Having rejected the premise of the district court's order, this court REVERSES the decision of the district court and REMANDS the matter to the district court for further proceedings consistent with this opinion.
After examining the briefs and appellate record, this panel has determined unanimously that oral argument would not materially assist the determination of this appealSee Fed. R.App. P. 34(a)(2); 10th Cir. R. 34.1(G). The case is therefore ordered submitted without oral argument.
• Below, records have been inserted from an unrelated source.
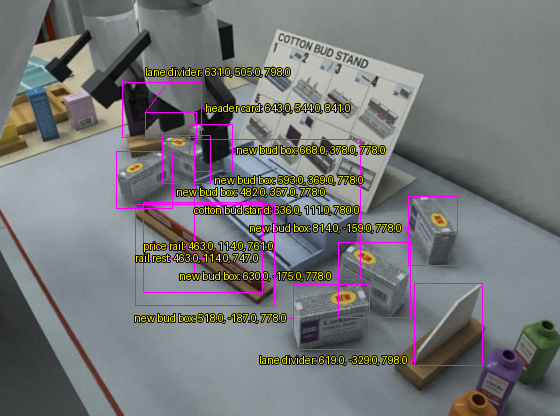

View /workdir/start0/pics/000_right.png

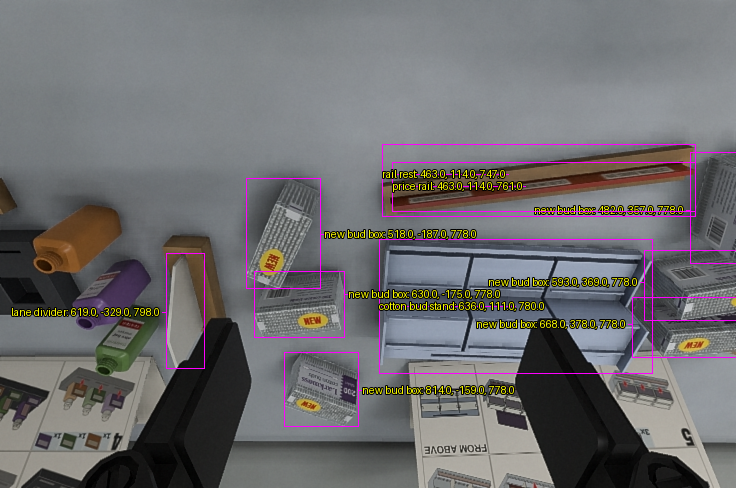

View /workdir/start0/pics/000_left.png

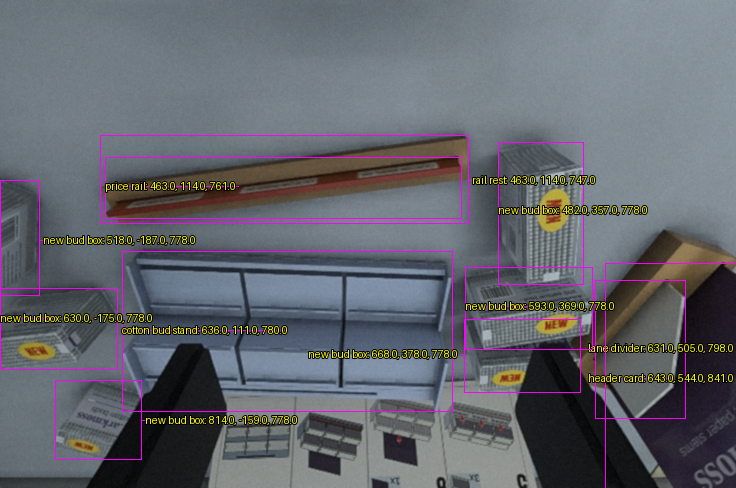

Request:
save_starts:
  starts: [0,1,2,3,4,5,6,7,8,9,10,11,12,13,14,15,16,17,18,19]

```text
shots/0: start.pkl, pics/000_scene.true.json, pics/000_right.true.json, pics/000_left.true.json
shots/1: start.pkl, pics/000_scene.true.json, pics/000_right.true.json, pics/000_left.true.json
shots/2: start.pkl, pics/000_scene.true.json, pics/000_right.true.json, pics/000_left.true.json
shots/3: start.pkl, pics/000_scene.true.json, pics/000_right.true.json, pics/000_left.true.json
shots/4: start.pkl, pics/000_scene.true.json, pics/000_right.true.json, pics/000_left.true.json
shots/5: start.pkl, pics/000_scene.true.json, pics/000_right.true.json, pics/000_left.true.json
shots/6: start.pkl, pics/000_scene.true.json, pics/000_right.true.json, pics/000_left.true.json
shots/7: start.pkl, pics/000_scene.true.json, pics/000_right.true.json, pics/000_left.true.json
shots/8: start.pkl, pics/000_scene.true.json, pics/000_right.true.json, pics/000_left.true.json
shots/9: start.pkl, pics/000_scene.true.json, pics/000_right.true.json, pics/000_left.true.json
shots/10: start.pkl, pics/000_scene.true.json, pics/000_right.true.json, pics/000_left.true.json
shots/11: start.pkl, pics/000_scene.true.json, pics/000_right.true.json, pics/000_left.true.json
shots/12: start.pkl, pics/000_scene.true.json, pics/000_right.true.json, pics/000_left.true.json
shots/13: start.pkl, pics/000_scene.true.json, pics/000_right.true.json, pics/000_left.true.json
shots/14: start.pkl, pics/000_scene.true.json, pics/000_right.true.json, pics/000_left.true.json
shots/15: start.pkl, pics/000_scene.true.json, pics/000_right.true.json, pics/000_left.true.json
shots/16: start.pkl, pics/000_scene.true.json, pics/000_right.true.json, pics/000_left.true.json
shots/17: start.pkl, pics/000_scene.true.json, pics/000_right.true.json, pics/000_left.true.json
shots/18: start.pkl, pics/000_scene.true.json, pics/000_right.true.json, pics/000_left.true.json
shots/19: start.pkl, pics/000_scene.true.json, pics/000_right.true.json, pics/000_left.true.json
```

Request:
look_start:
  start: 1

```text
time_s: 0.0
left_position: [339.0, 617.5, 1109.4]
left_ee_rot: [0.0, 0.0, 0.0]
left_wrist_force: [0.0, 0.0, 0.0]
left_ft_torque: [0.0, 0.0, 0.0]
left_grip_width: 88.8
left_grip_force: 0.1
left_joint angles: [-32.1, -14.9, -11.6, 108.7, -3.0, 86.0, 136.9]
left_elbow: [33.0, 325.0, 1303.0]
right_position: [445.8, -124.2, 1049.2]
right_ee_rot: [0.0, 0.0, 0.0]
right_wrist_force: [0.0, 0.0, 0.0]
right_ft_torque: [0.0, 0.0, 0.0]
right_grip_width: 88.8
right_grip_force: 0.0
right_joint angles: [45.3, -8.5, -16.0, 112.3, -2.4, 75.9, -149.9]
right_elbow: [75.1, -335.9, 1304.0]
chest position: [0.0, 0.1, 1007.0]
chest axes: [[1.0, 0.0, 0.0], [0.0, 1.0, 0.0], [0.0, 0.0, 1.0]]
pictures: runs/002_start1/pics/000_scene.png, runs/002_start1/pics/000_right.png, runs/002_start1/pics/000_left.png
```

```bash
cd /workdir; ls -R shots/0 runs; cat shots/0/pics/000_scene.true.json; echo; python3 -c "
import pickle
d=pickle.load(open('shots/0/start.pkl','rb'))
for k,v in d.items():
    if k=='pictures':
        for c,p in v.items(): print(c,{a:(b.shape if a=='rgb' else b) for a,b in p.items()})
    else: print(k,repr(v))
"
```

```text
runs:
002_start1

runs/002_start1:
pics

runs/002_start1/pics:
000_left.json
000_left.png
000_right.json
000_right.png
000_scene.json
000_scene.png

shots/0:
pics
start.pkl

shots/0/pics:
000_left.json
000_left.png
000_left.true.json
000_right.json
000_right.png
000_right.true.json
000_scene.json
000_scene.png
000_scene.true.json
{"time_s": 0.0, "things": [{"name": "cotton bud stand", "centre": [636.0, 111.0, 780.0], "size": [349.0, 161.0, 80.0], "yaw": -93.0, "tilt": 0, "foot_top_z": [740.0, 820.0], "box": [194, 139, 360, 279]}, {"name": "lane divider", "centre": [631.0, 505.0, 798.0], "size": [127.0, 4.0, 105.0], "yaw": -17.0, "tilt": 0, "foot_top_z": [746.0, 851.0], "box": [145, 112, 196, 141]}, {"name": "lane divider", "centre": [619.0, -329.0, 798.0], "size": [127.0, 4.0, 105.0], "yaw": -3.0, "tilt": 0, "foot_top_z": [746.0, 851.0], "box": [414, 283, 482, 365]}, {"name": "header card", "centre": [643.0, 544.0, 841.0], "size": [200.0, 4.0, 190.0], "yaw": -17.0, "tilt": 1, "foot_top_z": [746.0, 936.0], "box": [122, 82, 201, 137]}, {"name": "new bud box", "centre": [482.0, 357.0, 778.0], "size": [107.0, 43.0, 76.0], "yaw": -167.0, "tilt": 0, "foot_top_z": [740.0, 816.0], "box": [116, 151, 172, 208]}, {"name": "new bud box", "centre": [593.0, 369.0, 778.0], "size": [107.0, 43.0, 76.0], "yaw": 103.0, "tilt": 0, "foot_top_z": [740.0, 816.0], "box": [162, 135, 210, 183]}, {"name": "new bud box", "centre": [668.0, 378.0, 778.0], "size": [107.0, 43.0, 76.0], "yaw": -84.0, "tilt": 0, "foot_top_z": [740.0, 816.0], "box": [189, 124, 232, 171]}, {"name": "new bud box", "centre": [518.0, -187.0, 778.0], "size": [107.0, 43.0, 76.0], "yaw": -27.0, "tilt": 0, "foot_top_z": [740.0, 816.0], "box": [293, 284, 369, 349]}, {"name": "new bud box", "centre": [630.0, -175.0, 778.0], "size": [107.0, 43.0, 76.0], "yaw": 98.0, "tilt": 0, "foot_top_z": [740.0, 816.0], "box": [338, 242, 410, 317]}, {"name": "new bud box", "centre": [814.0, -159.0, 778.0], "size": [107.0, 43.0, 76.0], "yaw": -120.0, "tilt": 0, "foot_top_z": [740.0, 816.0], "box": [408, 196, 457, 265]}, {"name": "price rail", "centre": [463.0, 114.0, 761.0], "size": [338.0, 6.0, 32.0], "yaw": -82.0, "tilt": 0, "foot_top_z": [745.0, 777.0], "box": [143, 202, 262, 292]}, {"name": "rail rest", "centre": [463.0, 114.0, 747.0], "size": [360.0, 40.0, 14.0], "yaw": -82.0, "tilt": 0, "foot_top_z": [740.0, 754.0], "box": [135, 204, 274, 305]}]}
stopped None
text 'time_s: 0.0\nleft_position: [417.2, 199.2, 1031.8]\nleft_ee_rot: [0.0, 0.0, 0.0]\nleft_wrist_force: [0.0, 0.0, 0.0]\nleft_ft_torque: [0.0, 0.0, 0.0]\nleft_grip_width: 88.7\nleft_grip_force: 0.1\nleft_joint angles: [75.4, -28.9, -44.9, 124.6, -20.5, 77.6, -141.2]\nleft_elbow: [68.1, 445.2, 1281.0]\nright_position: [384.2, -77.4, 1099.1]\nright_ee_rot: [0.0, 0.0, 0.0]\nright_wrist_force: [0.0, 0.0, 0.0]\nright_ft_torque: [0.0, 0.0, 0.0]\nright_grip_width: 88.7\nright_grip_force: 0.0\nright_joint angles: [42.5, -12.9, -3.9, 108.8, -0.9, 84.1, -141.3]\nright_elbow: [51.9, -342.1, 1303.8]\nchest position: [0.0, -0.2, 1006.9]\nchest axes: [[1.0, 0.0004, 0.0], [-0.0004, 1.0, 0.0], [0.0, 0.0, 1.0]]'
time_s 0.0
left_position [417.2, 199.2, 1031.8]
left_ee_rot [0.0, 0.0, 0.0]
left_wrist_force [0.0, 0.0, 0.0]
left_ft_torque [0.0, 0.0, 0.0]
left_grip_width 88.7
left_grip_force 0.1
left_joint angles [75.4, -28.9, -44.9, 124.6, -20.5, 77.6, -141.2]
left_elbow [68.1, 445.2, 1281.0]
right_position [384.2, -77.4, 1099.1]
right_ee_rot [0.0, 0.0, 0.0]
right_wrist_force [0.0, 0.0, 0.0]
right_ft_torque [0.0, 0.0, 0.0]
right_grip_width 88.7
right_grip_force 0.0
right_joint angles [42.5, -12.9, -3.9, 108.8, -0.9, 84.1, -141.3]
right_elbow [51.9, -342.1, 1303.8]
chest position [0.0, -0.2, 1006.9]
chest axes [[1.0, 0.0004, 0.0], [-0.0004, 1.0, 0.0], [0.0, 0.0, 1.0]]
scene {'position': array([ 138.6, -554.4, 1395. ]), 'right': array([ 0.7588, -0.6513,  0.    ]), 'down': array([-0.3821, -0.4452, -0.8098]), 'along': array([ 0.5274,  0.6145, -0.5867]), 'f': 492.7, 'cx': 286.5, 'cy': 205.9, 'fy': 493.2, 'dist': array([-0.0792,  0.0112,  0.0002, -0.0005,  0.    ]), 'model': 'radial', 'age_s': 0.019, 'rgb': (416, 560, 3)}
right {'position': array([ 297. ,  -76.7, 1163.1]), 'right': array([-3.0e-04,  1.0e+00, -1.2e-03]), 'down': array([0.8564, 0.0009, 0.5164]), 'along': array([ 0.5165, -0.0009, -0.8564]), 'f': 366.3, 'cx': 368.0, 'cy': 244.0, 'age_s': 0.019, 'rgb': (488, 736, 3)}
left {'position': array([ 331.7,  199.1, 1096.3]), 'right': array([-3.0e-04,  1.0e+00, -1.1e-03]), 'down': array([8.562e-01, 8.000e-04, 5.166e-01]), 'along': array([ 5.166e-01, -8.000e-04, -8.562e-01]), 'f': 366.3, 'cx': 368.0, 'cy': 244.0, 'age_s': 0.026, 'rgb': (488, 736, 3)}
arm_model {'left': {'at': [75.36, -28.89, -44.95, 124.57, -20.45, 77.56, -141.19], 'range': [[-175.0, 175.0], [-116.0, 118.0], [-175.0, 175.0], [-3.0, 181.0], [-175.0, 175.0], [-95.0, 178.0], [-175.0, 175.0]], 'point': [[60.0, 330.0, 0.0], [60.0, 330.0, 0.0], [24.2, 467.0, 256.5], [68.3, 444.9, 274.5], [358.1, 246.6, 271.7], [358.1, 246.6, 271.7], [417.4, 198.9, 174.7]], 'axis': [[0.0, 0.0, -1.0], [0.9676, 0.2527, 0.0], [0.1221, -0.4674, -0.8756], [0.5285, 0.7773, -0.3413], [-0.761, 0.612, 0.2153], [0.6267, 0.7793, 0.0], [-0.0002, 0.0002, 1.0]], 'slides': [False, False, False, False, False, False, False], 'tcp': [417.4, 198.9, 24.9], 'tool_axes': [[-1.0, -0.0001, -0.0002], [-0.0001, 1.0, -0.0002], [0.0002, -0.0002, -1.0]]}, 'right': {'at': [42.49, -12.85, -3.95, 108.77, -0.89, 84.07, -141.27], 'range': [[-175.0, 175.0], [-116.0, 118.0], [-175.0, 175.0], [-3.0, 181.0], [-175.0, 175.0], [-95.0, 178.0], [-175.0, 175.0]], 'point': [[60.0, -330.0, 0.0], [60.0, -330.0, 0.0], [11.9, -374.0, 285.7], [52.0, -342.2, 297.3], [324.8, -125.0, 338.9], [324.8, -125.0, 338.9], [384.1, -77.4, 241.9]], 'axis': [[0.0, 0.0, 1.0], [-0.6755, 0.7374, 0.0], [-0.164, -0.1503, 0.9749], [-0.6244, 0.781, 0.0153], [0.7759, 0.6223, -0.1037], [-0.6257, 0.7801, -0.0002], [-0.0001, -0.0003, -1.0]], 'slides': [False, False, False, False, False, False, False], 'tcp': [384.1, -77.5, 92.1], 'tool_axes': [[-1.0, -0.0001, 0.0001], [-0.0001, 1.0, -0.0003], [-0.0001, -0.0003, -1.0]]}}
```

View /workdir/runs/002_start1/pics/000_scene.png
The government's brief states that Mr. Ingle pleaded guilty pursuant to a plea agreement. Aplee. Br. at 3. This statement is contrary to Mr. Ingle's Petition to Enter Plea of Guilty, Aplt.App. at 14, and his affirmations during the plea hearing,id. at 50-51.
The definition of "crime of violence" in 18 U.S.C. § 3156(a)(4) includes two other types of offenses: an "offense that has as an element. . . the use, attempted use, or threatened use of physical force against the person or property of another,"see § 3156(a)(4)(A); and a sexual exploitation offense falling within three specified chapters of Title 18, United States Code, § 3156(a)(4)(C). Because an unlawful possession of a firearm does not fit within these definitions, see § 3156(a)(4)(B), there is no need to discuss them. See Rogers, 371 F.3d at 1228.